© Max-Planck-Institut für Eisenforschung GmbH

Towards balanced creep resistance and ductility in precipitation strengthened AlCrFeNiTi CCAs

To make electricity production more sustainable requires the development of novel high-temperature-stable materials capable of operating in harsh environments and not requiring large amounts of expensive and rare elements.  Conventional alloy development methodologies which specify one or two base elements and several alloying additions have been unable to introduce new alloys with the required combination of properties for these high temperature applications.  An alternative alloy development strategy searches the relatively unexplored central regions of multicomponent phase space for multi-principle-element alloys which can be optimised with a greater degree of control than possible using conventional alloying techniques.

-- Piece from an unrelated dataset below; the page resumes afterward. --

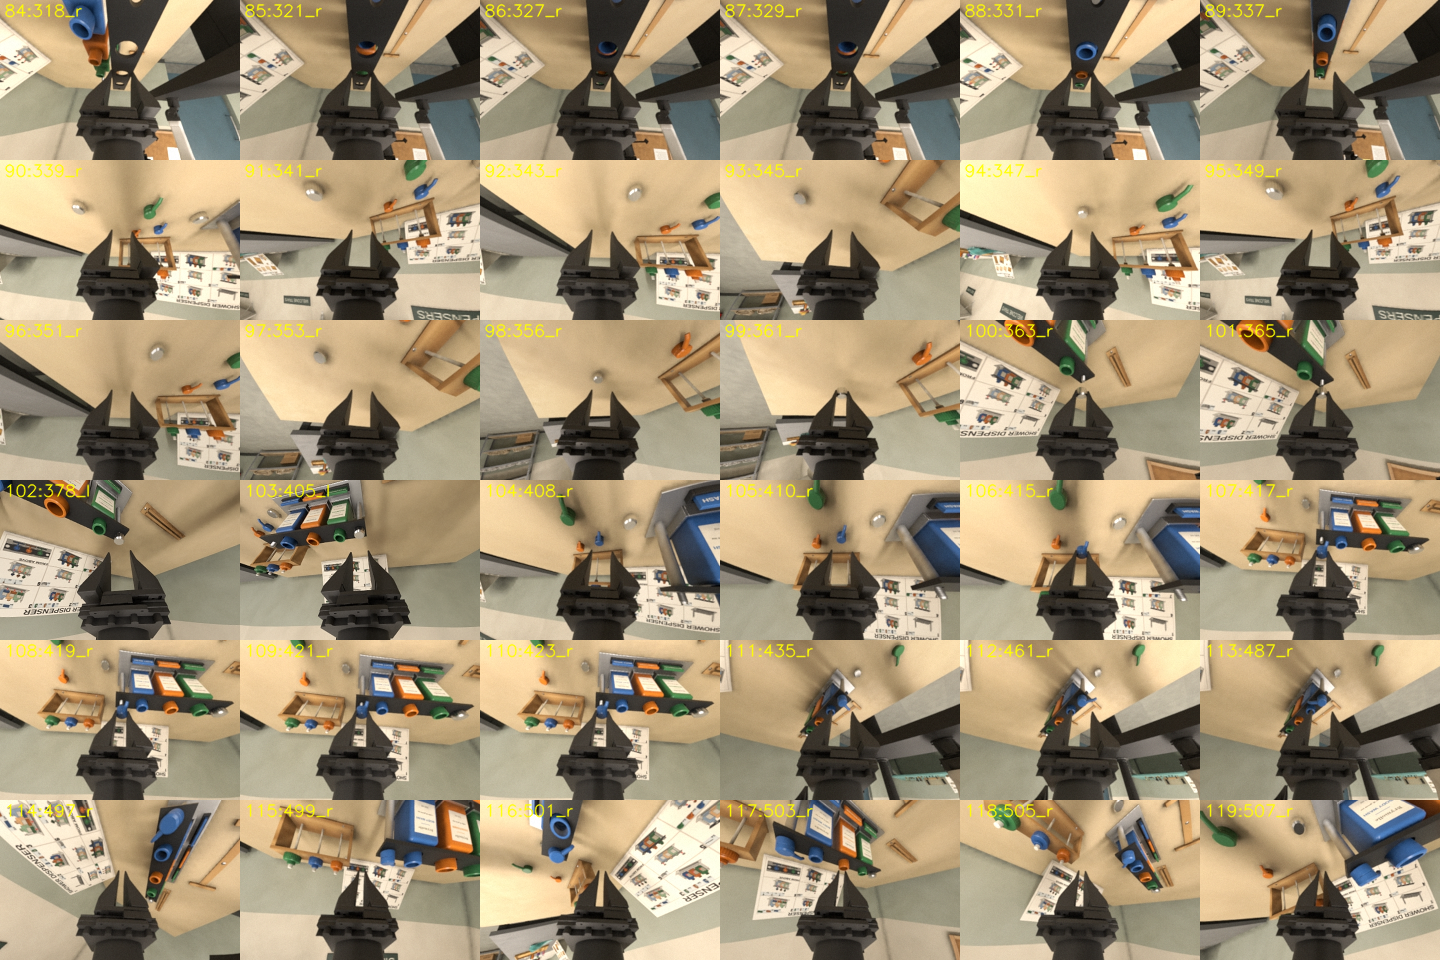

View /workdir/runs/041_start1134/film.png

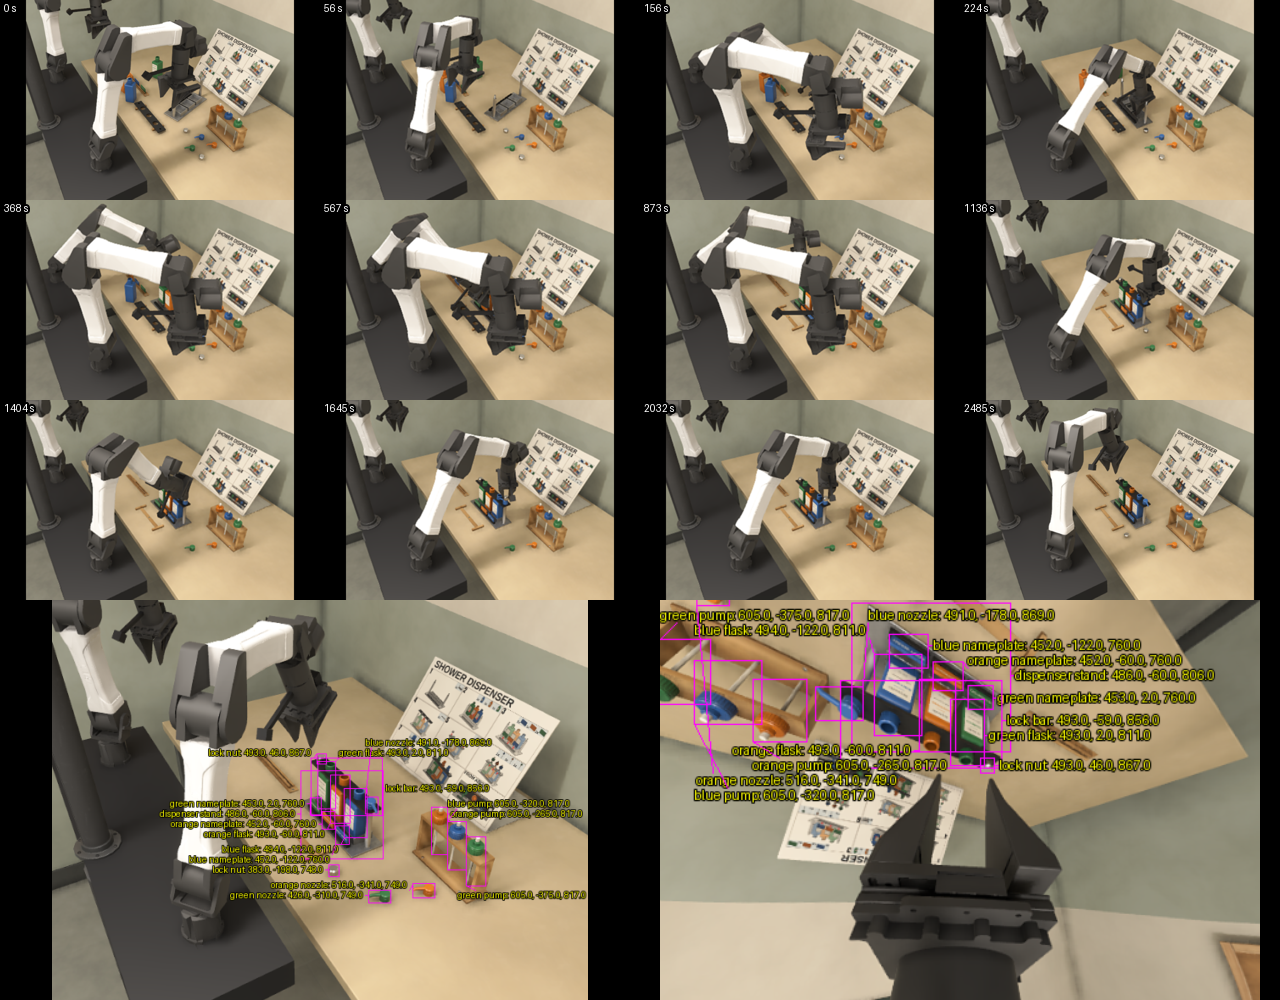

Previous studies of the AlCrFeNiTi system have identified two intriguing phase formation regimes with regards to Al content. Alloys with ~15 at.% and less Al show mainly bcc primary dendrites containing ordered B2 and/or L21 precipitates. These alloys have microstructures and properties similar to so-called ``Fe-base superalloys", which exhibit high temperature strength and creep resistance up to temperatures of 700 °C and stresses of 100 MPa [1-4]. Alloys with ~20-25 at.% Al show maze-like microstructures composed of a nano-scale lamellar arrangement of bcc and ordered B2/L21 domains. Preliminary mechanical tests have shown that these alloys retain significant strength up to 900 °C but do not have enough ductility, even at elevated temperature, to be of industrial relevance.  Here we study three alloy compositions that include one alloy with primarily bcc microstructure, one alloy with primarily lamellar bcc + B2/L21 microstructure, and a bimodal alloy consisting of nearly equal portions of the bcc dendrite morphology and the lamellar morphology. In the micrographs below, the light contrast domains are disordered bcc, and the dark contrast domains are ordered B2/L21. We use XRD to determine the macroscopic phase formation as well as globally averaged lattice parameters. Chemistry and microstructure morphology on the length scale of individual grains are characterised using SEM coupled with EDS. For local chemistry and atomically-resolved phase boundary structure we use aberration correction (S)TEM and EDS. Finally, the macroscopic mechanical response is recorded by bulk-scale high temperature tensile testing, and the resulting mechanical properties are discussed in the context of TEM dislocation analysis. With this study we will show how fine-tuning of alloy composition within a five-principle-element composition space can be carried out to achieve balanced property combinations for targeted alloy development.